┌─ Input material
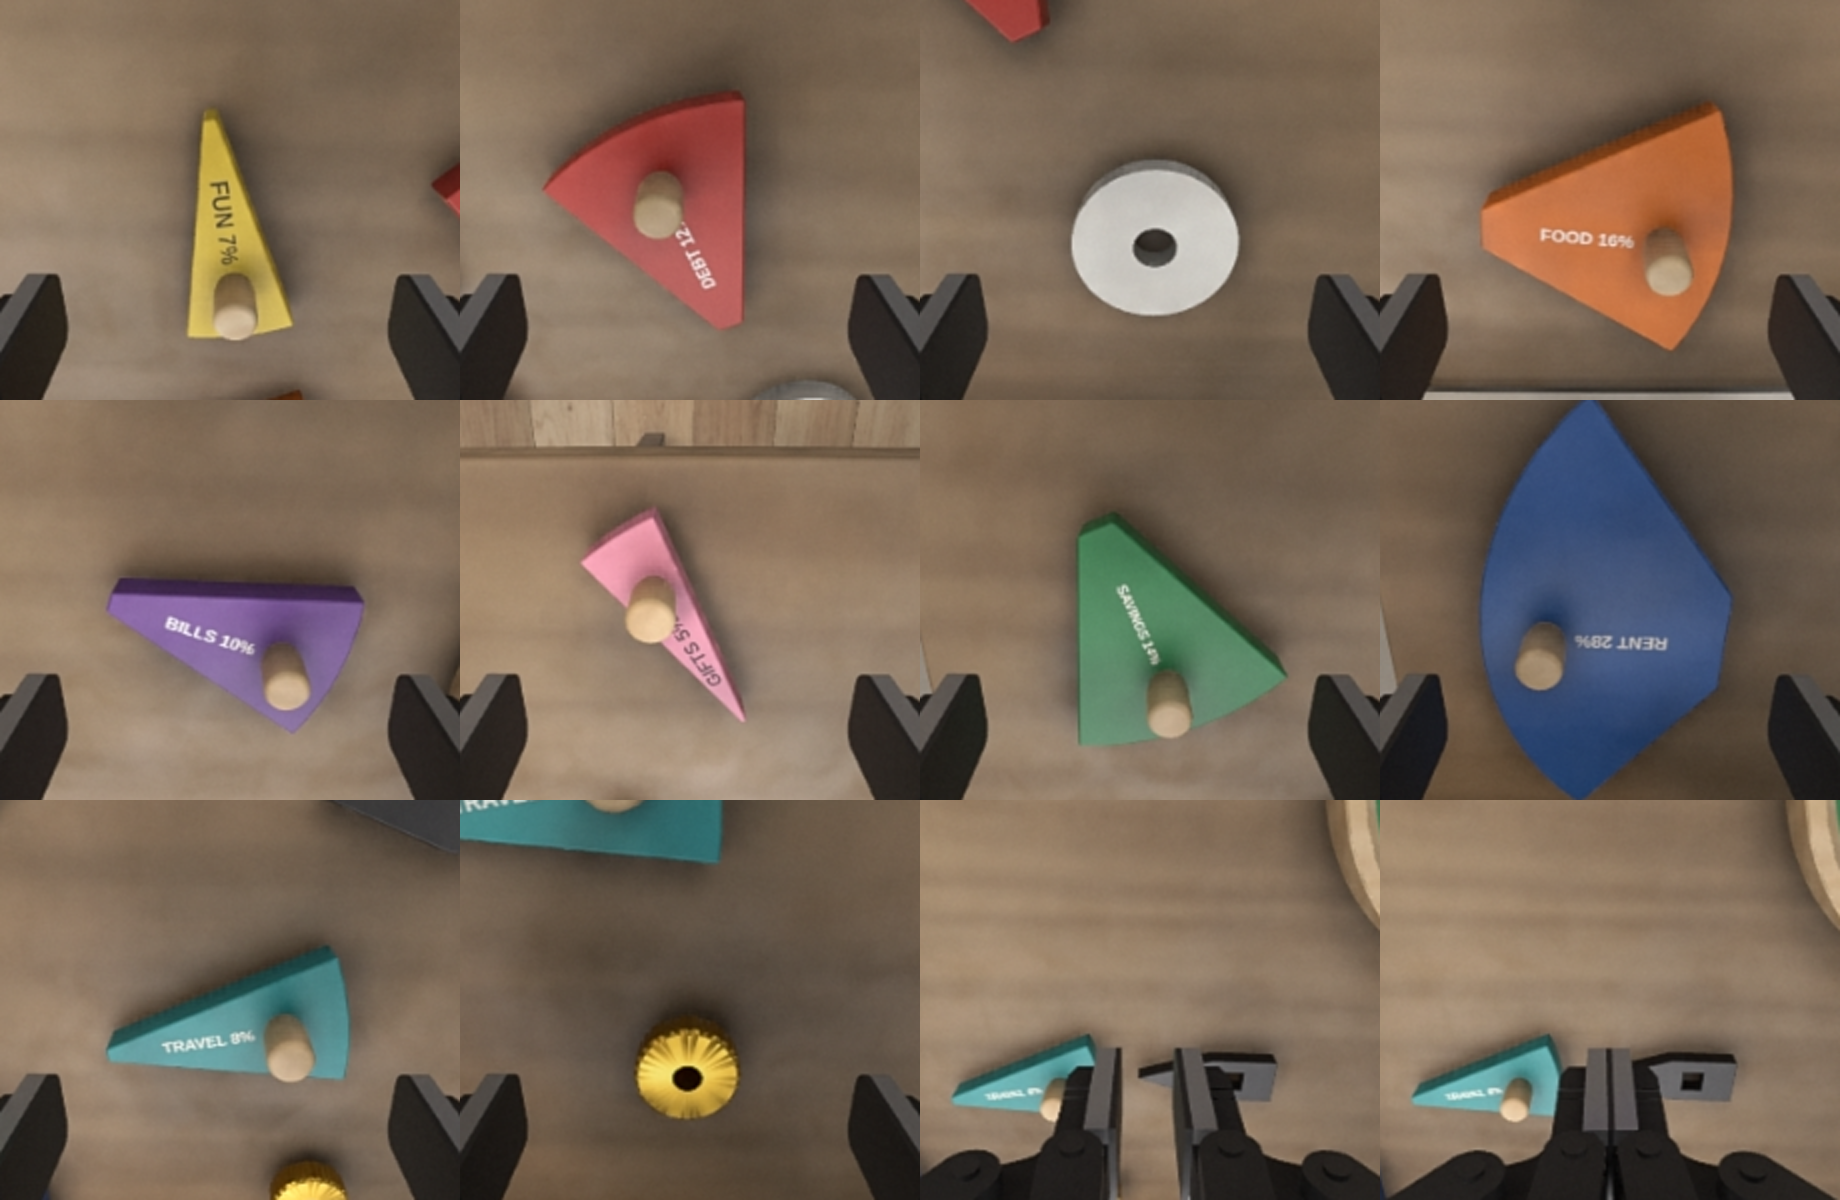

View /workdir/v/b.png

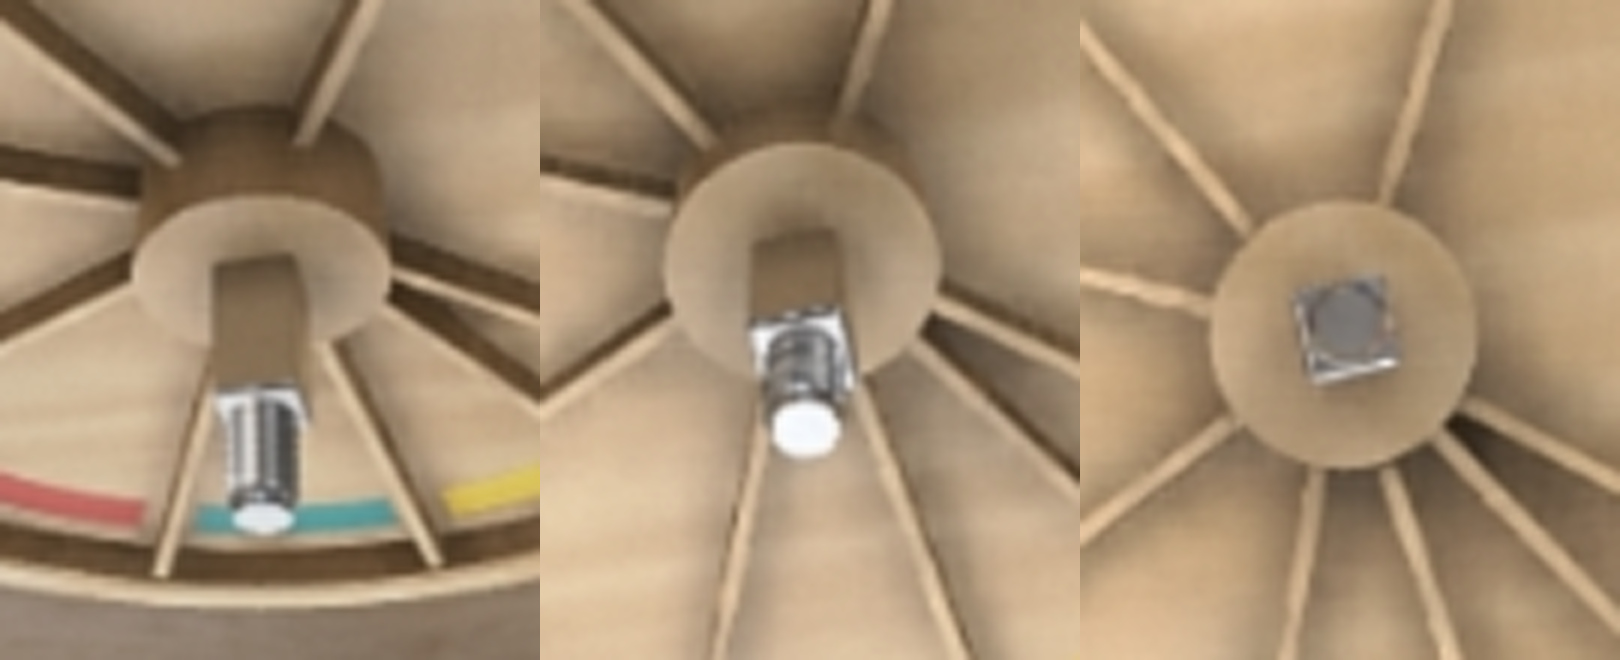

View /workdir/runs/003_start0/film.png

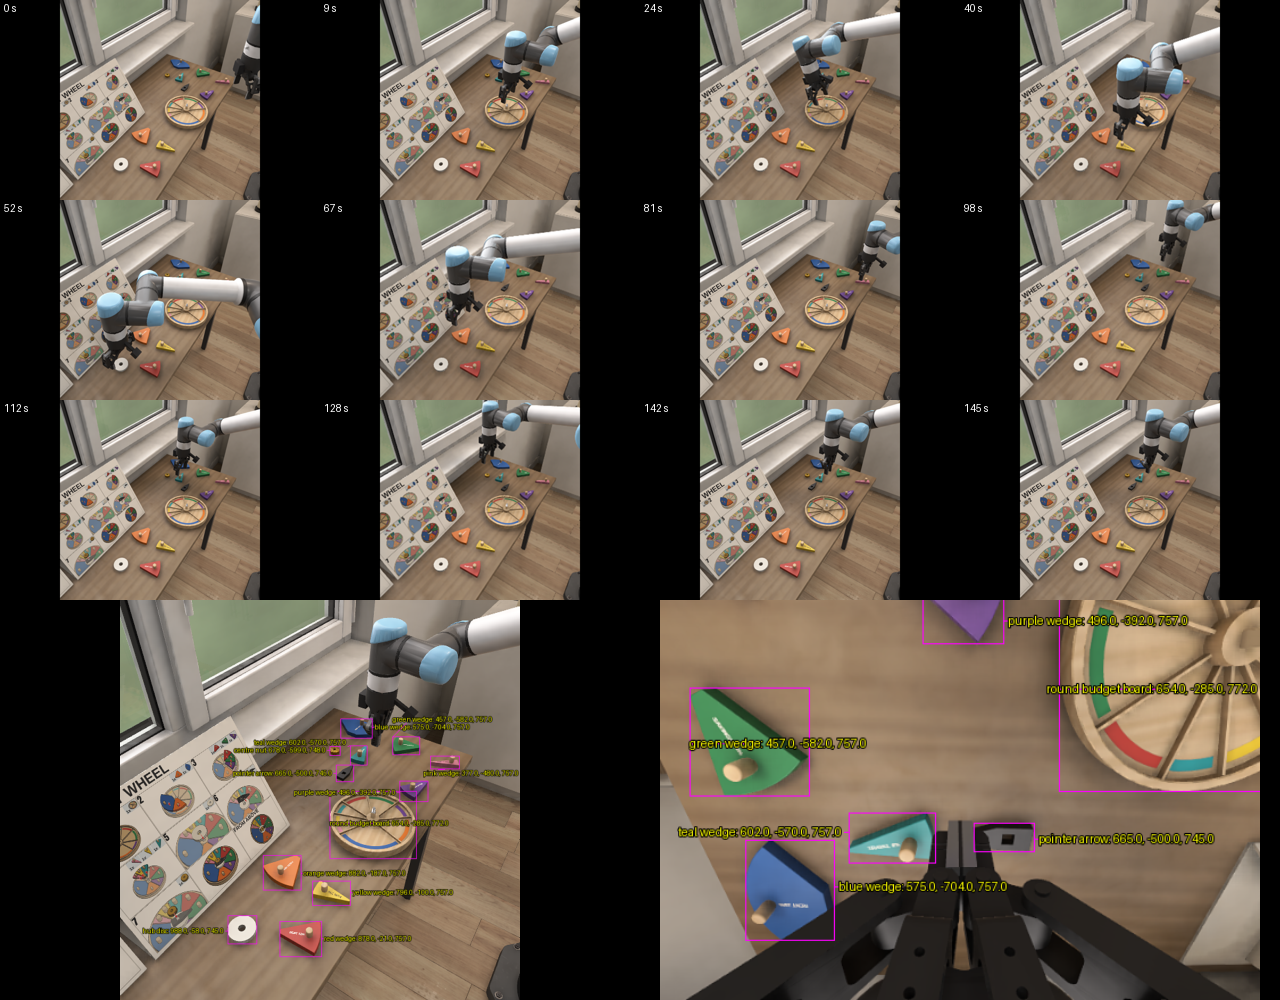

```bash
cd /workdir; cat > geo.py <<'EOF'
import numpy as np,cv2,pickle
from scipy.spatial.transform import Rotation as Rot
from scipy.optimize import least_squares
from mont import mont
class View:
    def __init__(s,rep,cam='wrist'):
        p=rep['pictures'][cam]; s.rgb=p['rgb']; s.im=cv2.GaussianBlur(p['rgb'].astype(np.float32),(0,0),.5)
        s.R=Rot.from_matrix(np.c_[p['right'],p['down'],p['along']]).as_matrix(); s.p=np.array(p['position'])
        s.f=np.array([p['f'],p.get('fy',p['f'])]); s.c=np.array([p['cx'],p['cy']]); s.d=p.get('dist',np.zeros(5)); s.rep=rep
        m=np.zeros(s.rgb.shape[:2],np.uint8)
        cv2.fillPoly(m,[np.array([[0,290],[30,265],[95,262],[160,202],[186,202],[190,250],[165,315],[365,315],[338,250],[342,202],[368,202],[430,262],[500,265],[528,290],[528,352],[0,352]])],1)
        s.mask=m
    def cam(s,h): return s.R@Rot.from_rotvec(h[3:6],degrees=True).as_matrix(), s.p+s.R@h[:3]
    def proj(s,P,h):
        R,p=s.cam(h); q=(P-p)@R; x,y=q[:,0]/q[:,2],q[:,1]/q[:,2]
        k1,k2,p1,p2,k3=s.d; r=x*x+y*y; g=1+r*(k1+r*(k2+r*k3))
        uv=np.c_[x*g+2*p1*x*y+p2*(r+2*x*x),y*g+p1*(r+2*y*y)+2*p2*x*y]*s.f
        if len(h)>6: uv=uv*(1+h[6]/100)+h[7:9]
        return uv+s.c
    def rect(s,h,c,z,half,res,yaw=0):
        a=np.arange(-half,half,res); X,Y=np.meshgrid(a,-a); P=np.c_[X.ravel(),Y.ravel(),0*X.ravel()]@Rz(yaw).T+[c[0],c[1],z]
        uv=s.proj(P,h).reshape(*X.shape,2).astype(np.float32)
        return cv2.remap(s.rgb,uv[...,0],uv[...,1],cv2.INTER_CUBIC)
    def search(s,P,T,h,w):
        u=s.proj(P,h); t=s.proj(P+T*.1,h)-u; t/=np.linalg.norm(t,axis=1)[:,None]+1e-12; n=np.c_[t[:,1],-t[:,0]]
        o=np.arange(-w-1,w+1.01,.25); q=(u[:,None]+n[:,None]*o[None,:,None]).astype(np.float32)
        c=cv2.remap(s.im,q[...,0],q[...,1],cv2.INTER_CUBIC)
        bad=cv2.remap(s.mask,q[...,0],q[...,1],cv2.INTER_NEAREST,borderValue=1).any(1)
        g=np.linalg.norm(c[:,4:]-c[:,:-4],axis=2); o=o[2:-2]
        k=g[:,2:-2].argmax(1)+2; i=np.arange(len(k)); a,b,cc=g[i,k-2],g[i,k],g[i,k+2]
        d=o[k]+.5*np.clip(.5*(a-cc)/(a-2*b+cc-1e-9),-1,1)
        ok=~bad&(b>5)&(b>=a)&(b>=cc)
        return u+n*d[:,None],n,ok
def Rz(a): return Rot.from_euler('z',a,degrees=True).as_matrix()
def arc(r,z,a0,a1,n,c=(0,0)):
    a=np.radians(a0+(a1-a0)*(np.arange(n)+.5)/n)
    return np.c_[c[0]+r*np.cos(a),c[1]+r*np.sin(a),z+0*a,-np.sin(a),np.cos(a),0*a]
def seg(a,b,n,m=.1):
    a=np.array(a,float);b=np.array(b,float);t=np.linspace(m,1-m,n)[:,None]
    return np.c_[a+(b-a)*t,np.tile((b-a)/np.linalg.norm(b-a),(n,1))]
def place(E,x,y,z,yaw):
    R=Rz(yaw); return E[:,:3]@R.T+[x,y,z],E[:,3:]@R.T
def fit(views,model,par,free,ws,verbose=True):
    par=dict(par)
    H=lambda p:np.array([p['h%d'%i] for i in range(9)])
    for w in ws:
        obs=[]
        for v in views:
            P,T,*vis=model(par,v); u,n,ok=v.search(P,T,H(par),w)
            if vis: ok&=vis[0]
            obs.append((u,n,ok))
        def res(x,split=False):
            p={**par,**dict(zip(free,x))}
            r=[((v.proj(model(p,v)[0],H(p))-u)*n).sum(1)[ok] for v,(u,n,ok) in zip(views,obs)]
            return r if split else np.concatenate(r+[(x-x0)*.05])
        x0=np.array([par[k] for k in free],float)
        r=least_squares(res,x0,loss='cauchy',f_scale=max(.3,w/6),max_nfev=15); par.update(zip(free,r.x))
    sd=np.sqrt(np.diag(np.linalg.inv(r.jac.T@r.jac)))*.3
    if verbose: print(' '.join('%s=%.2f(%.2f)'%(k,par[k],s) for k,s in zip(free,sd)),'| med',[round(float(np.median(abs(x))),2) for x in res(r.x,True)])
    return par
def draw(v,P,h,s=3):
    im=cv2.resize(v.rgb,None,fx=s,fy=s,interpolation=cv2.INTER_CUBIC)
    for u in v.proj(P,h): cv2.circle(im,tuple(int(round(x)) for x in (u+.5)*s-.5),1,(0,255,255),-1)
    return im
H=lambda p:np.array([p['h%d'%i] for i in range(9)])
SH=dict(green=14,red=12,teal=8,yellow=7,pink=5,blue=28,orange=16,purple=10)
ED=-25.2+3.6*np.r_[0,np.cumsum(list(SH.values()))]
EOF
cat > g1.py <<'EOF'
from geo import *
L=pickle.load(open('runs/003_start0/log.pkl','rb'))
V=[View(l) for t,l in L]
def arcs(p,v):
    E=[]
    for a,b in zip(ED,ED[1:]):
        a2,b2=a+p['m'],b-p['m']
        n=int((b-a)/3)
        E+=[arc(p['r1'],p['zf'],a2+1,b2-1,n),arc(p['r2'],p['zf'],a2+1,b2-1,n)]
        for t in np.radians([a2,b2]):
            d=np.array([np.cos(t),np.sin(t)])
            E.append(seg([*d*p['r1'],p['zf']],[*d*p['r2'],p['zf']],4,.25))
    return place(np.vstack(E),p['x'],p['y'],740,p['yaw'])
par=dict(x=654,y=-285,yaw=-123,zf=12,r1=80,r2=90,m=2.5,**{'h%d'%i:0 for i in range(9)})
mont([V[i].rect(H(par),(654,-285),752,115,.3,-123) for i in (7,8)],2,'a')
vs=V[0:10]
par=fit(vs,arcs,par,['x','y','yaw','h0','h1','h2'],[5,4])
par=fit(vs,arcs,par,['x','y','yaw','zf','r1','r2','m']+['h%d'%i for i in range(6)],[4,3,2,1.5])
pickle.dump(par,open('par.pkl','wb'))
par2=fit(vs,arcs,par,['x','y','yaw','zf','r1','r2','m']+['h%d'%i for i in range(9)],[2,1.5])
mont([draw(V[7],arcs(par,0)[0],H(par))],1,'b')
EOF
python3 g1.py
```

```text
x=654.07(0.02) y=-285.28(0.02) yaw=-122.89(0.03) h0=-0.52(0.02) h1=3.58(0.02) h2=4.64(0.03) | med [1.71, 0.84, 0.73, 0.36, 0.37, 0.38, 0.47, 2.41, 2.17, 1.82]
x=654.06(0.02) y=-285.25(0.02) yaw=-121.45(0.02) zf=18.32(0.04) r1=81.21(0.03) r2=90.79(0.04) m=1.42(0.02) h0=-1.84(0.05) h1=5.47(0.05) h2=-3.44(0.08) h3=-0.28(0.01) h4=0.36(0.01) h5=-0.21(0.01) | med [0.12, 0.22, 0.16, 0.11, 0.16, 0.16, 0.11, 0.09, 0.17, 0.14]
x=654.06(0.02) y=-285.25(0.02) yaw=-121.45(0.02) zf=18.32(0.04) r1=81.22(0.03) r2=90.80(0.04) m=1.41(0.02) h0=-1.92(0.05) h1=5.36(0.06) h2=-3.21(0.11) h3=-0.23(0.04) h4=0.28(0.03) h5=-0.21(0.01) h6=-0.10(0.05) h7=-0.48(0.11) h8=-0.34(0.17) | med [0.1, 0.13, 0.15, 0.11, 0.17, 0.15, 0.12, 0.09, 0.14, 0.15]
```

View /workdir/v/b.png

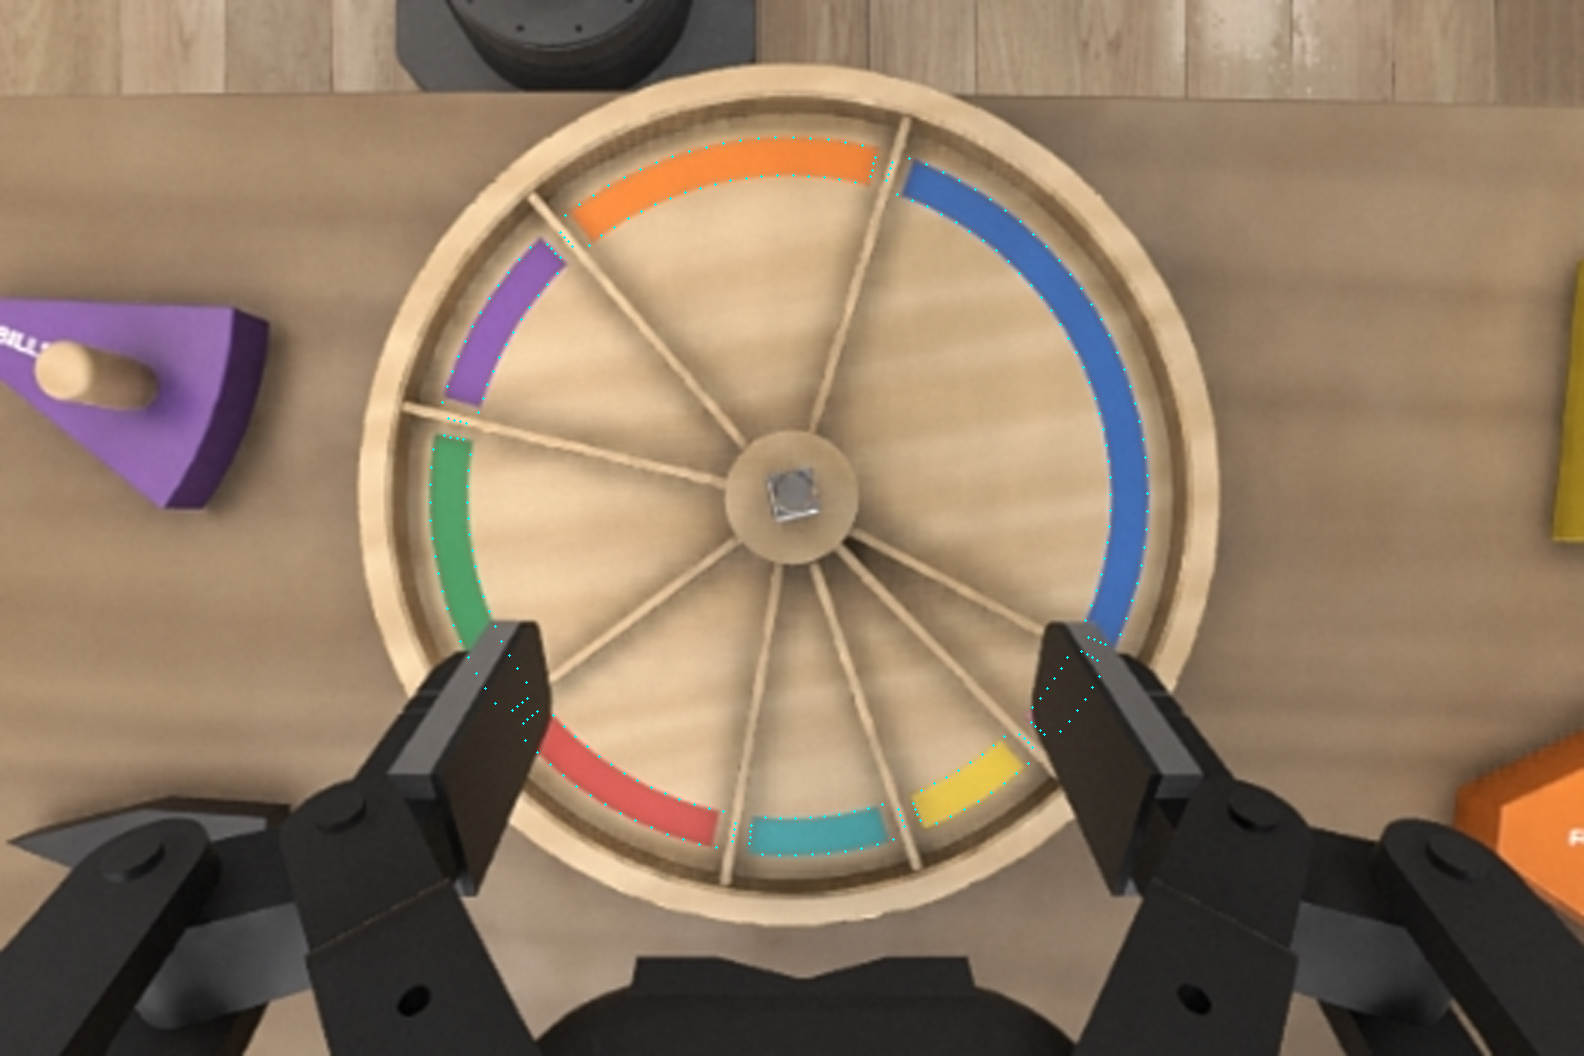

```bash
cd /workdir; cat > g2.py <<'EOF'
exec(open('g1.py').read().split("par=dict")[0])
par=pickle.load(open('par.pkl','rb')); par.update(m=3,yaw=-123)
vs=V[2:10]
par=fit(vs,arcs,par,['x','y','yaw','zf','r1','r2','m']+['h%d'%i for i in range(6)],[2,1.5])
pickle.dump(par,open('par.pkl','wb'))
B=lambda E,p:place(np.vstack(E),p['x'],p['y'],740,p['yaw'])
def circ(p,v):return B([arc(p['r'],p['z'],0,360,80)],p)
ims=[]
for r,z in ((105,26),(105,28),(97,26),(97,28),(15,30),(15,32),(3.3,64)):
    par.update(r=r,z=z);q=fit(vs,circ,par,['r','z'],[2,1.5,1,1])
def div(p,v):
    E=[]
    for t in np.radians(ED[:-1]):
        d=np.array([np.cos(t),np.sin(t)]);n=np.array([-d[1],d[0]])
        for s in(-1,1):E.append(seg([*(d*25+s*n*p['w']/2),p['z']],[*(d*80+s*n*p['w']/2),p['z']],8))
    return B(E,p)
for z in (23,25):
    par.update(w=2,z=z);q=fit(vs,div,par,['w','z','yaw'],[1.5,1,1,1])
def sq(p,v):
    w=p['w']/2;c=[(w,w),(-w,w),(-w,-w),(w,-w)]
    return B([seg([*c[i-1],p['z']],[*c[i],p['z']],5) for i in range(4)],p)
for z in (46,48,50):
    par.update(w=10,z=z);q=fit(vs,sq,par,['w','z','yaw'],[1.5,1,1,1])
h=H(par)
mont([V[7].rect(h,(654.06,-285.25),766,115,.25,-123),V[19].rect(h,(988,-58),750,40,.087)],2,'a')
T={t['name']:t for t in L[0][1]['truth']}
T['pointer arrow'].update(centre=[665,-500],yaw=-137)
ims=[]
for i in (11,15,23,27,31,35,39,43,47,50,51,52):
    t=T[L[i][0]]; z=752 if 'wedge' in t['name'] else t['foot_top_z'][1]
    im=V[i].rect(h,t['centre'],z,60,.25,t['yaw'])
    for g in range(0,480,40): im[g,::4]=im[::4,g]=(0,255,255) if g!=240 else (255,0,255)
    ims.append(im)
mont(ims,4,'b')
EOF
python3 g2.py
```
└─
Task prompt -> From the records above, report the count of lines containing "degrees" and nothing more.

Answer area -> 2